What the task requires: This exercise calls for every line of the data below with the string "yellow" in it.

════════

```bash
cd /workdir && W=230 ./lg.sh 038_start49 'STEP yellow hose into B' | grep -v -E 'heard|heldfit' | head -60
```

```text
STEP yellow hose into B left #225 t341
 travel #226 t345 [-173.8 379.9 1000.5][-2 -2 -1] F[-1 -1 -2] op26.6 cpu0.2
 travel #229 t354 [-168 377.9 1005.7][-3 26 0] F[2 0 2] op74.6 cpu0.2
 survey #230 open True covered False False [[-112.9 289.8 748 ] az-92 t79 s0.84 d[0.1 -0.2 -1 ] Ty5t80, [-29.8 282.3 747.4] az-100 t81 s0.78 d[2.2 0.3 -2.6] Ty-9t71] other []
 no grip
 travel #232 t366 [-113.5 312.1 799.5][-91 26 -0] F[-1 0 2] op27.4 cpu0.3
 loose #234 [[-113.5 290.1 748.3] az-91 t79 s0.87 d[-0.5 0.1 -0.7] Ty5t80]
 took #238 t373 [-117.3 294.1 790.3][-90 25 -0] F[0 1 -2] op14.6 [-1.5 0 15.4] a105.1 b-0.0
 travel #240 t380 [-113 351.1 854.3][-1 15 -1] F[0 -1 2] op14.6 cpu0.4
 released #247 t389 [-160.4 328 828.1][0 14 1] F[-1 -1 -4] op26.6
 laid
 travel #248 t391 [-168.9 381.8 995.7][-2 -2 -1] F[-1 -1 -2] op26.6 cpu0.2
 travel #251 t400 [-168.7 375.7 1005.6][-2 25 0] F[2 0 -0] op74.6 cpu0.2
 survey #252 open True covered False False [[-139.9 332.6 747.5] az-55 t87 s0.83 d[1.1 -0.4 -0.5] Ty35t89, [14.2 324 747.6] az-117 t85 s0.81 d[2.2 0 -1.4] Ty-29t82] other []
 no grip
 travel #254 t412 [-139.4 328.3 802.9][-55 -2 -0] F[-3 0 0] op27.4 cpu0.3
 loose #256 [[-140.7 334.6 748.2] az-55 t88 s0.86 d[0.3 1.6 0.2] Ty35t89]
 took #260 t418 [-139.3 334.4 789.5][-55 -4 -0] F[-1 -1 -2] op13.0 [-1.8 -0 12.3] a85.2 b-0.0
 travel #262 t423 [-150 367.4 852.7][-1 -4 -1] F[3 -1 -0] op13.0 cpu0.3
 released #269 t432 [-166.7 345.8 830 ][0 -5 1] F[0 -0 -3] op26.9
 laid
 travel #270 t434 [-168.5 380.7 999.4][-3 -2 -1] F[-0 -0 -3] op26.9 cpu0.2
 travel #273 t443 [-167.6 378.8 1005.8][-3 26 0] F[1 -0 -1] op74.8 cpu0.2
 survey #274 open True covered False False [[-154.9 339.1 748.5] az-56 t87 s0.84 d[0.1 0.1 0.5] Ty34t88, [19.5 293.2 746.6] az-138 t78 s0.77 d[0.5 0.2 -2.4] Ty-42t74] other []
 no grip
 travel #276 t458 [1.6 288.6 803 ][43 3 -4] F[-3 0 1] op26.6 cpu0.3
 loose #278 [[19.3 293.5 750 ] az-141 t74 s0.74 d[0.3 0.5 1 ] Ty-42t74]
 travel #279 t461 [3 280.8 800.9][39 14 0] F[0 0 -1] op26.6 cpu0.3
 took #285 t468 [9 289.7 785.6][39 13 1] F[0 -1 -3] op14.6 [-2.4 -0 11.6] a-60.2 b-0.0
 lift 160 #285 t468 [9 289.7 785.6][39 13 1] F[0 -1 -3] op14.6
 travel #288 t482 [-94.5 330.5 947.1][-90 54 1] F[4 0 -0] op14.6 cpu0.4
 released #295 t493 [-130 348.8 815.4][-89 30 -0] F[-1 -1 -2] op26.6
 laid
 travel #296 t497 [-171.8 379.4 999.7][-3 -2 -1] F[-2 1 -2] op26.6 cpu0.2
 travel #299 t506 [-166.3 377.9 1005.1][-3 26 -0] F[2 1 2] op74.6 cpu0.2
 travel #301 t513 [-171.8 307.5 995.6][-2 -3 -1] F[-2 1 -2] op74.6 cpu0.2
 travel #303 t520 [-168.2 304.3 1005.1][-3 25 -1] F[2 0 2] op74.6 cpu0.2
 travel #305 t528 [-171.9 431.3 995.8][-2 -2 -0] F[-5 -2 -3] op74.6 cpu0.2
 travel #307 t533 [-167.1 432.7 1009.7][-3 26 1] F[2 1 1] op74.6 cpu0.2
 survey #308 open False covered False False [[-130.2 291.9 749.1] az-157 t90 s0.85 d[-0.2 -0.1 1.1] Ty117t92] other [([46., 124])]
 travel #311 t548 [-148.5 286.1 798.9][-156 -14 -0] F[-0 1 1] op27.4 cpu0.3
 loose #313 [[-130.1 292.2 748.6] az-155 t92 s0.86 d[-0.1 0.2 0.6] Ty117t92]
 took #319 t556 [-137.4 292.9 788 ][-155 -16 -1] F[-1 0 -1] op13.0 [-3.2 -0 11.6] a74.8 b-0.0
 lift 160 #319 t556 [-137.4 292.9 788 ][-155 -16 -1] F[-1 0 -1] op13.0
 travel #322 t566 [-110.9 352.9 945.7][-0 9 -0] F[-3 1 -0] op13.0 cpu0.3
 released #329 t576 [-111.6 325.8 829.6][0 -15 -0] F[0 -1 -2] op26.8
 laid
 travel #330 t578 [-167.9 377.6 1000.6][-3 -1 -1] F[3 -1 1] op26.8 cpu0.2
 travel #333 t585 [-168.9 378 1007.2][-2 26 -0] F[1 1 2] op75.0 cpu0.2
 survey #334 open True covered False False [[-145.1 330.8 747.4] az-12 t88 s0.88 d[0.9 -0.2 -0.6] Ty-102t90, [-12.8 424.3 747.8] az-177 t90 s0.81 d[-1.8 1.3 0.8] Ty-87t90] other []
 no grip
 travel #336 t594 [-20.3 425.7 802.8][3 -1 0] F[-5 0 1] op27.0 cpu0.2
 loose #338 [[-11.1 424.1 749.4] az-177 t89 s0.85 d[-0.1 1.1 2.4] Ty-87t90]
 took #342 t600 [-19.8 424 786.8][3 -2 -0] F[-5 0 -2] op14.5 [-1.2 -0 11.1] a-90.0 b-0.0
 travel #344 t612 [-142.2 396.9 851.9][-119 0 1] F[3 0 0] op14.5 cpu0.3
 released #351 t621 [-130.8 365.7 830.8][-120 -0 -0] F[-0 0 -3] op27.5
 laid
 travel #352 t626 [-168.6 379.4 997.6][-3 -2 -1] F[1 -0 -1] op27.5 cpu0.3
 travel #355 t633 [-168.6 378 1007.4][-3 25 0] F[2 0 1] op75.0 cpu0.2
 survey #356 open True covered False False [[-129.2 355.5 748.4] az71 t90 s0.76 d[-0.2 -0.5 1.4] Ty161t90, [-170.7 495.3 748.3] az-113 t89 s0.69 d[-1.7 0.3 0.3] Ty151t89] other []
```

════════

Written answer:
cd /workdir && W=230 ./lg.sh 038_start49 'STEP yellow hose into B' | grep -v -E 'heard|heldfit' | head -60
STEP yellow hose into B left #225 t341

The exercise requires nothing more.